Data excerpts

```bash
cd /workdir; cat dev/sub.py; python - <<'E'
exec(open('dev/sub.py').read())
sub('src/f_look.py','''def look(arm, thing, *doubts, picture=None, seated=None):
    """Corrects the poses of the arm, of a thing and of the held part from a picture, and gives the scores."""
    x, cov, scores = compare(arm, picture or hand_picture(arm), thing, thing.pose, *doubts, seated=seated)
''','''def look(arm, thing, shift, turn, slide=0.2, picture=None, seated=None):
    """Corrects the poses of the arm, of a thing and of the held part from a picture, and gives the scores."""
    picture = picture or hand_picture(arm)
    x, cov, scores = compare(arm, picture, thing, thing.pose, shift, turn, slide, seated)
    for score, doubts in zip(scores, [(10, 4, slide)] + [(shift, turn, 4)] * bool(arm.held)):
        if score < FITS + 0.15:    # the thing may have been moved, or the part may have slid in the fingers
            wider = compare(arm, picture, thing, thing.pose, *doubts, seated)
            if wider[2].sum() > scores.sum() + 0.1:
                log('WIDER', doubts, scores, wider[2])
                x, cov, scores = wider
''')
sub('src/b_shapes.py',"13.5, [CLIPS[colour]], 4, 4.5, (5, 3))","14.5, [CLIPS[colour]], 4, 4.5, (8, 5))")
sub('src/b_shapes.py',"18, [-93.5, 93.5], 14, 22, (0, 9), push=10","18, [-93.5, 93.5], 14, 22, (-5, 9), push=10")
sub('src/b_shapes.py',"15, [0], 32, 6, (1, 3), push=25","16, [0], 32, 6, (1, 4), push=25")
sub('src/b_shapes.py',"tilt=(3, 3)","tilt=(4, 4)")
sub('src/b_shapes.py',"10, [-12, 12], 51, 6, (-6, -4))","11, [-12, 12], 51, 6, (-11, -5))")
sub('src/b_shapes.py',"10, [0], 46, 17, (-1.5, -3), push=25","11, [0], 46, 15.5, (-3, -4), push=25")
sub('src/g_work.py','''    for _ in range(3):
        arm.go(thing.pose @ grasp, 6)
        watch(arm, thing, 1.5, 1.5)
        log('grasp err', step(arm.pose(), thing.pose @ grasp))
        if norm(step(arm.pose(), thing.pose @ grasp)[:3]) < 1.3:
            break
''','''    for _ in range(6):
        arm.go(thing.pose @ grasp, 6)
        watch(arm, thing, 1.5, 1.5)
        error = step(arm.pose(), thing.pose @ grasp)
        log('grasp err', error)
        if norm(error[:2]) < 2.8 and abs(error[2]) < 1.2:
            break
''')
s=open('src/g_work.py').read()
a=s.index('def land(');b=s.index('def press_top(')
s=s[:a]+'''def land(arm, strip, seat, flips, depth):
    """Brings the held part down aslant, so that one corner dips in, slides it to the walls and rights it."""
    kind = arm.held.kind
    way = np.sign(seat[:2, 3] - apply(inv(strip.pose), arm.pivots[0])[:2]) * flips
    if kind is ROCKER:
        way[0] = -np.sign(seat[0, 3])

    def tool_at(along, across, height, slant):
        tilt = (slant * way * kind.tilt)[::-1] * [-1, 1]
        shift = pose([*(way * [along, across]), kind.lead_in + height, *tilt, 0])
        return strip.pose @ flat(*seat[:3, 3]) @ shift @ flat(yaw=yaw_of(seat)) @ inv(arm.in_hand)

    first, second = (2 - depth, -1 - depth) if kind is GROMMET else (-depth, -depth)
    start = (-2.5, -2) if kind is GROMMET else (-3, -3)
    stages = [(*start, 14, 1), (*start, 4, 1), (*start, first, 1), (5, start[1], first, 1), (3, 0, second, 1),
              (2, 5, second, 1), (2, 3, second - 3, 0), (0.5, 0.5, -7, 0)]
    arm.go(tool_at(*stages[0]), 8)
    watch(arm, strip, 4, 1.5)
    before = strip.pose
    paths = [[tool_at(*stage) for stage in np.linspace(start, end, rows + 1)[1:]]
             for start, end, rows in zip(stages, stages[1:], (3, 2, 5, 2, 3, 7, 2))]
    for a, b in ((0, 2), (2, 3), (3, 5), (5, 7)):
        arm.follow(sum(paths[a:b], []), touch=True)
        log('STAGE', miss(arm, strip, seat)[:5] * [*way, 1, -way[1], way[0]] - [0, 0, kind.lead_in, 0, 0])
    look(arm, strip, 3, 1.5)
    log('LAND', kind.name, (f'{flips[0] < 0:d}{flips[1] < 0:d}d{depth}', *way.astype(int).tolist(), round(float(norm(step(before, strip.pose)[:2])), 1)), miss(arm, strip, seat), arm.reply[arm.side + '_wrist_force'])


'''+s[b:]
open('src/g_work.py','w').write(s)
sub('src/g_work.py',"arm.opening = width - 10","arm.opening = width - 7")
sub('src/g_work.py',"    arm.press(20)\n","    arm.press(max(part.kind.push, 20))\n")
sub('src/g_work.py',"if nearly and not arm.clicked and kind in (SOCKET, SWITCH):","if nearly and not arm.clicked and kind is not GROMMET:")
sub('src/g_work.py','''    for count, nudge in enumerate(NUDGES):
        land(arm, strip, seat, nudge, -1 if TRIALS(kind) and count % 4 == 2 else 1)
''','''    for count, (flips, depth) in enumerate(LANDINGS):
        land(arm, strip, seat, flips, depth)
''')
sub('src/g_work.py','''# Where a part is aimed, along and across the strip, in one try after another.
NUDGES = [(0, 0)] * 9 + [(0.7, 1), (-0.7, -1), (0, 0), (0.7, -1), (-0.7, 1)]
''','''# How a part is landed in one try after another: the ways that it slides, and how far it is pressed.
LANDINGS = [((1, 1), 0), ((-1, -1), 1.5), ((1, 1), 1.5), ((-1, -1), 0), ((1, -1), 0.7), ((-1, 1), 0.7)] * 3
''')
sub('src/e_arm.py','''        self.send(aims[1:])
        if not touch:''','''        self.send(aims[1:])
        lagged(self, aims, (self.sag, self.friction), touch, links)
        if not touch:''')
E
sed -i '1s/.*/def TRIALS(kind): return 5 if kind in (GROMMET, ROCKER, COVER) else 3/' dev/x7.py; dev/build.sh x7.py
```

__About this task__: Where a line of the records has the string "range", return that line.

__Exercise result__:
sub('src/g_work.py','''    for _ in range(3):
''','''    for _ in range(6):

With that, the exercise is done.